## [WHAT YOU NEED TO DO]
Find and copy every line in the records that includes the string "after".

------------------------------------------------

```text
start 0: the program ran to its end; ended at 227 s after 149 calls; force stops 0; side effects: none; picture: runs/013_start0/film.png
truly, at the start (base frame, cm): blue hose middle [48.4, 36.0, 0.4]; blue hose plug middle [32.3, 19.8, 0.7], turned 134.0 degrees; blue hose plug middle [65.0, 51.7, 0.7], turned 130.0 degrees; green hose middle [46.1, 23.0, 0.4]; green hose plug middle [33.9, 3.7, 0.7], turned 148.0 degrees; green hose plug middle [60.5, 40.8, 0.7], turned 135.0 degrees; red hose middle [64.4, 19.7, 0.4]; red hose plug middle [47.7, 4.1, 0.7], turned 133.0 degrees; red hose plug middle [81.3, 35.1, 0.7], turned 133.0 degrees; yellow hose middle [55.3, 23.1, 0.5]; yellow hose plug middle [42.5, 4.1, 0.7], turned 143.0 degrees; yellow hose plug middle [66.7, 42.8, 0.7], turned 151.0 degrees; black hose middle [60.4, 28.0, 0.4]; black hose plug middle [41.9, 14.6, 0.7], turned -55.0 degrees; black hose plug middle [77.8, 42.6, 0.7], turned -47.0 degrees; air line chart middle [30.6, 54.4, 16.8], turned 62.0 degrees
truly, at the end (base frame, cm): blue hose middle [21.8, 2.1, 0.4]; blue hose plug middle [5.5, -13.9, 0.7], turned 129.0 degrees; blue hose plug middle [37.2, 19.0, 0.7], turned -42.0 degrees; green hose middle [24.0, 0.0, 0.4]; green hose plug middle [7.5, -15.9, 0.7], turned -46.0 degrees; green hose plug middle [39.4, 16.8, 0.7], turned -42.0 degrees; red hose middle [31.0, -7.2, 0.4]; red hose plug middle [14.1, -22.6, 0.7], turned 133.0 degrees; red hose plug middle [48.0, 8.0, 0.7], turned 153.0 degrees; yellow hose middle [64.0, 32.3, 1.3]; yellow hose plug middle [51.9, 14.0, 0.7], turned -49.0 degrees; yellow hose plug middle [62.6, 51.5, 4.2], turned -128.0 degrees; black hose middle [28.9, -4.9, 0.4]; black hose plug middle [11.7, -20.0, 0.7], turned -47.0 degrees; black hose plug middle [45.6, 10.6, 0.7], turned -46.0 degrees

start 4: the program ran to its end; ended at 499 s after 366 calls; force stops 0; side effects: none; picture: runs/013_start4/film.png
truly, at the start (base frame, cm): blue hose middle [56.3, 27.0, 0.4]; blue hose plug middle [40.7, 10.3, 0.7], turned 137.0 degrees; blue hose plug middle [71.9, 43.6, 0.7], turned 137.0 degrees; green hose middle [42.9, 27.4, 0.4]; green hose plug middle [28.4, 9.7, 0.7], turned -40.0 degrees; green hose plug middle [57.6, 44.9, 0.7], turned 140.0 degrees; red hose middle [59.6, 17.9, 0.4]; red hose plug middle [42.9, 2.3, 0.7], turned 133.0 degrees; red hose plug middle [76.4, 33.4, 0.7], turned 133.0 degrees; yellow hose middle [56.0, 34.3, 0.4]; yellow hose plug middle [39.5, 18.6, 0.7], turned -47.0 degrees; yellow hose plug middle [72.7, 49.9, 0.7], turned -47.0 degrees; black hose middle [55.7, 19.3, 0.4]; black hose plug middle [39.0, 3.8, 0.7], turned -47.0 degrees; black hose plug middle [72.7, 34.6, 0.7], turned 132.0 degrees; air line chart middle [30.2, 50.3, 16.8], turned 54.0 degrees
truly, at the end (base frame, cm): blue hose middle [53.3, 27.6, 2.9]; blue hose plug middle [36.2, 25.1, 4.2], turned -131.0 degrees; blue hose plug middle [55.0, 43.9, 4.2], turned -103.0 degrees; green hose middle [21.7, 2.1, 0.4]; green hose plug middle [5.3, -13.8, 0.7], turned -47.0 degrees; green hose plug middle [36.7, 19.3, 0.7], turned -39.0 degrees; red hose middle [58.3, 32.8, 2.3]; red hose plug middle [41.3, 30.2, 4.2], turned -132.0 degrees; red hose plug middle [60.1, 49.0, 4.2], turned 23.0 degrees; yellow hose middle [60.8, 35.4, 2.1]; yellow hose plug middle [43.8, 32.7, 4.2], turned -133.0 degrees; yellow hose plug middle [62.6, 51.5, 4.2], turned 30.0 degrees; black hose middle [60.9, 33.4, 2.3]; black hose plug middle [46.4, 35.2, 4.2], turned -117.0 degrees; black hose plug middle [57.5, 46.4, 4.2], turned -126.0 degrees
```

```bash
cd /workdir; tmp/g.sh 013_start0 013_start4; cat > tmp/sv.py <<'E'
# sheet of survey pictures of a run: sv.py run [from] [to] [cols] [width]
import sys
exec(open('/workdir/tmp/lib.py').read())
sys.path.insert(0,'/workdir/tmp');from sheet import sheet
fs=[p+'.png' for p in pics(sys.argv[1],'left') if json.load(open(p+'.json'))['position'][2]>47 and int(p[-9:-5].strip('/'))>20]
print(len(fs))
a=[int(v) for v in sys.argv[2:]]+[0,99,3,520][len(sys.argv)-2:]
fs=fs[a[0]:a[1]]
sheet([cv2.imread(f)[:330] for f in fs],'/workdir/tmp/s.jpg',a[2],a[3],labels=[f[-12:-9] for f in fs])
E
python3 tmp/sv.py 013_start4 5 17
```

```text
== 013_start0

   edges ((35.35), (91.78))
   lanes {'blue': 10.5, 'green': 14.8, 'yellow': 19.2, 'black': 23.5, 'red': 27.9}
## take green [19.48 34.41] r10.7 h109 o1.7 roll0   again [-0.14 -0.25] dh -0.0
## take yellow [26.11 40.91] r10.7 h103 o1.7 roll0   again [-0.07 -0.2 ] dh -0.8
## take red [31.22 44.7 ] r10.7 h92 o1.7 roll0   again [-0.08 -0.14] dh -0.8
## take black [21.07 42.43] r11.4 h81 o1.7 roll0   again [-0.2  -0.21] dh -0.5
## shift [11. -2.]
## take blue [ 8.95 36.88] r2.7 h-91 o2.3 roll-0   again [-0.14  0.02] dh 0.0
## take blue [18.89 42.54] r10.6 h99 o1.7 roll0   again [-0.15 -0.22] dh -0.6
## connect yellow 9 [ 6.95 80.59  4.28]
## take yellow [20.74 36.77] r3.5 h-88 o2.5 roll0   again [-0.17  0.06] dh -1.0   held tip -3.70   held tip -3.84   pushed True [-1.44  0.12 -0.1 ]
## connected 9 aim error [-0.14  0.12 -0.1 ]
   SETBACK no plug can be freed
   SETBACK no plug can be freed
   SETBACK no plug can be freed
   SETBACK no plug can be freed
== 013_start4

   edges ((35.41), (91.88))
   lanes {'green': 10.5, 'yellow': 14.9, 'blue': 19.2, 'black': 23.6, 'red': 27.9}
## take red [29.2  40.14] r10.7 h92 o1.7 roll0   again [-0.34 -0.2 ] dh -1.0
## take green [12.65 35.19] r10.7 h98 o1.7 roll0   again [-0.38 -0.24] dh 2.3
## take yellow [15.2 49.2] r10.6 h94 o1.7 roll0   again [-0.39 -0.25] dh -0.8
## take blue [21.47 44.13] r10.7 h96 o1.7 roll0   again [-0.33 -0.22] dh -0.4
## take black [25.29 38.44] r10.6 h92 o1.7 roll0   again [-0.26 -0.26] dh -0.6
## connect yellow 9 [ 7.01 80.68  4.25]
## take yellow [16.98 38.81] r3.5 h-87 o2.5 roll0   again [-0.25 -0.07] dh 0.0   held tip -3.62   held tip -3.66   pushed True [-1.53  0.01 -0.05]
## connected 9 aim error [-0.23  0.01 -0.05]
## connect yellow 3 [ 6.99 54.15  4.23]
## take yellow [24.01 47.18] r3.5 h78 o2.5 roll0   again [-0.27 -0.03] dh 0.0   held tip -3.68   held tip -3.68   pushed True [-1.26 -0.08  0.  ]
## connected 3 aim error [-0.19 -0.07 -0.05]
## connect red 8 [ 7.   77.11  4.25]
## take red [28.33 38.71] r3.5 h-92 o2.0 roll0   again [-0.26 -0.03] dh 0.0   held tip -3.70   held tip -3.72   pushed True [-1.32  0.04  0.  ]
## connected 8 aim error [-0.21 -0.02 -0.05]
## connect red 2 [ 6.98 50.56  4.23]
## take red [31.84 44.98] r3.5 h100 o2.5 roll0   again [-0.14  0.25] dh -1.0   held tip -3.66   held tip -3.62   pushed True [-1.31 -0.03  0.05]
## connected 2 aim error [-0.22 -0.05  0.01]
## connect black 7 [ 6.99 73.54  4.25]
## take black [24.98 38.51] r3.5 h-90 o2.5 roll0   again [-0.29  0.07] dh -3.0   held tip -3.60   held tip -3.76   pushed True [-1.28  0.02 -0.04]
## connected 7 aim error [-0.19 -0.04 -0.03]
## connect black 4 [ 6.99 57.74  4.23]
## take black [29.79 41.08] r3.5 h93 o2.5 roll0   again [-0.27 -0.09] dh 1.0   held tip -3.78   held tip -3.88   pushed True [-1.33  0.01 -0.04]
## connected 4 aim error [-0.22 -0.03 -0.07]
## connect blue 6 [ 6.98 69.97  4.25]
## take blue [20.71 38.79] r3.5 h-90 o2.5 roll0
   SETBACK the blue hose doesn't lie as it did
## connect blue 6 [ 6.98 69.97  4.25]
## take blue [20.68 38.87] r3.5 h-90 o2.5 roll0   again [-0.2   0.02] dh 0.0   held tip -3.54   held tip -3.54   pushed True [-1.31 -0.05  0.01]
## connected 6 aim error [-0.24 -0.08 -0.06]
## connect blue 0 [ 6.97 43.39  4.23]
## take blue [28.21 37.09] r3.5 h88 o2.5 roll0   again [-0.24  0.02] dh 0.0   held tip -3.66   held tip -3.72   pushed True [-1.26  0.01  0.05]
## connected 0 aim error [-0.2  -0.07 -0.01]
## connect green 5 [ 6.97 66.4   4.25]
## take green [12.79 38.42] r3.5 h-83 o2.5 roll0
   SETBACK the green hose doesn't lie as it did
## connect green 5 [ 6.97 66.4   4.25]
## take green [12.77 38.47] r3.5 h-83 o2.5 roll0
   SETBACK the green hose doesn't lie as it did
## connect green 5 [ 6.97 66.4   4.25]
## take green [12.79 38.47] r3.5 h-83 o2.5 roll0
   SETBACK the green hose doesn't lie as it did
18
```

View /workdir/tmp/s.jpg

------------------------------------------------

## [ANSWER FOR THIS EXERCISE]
start 0: the program ran to its end; ended at 227 s after 149 calls; force stops 0; side effects: none; picture: runs/013_start0/film.png
start 4: the program ran to its end; ended at 499 s after 366 calls; force stops 0; side effects: none; picture: runs/013_start4/film.png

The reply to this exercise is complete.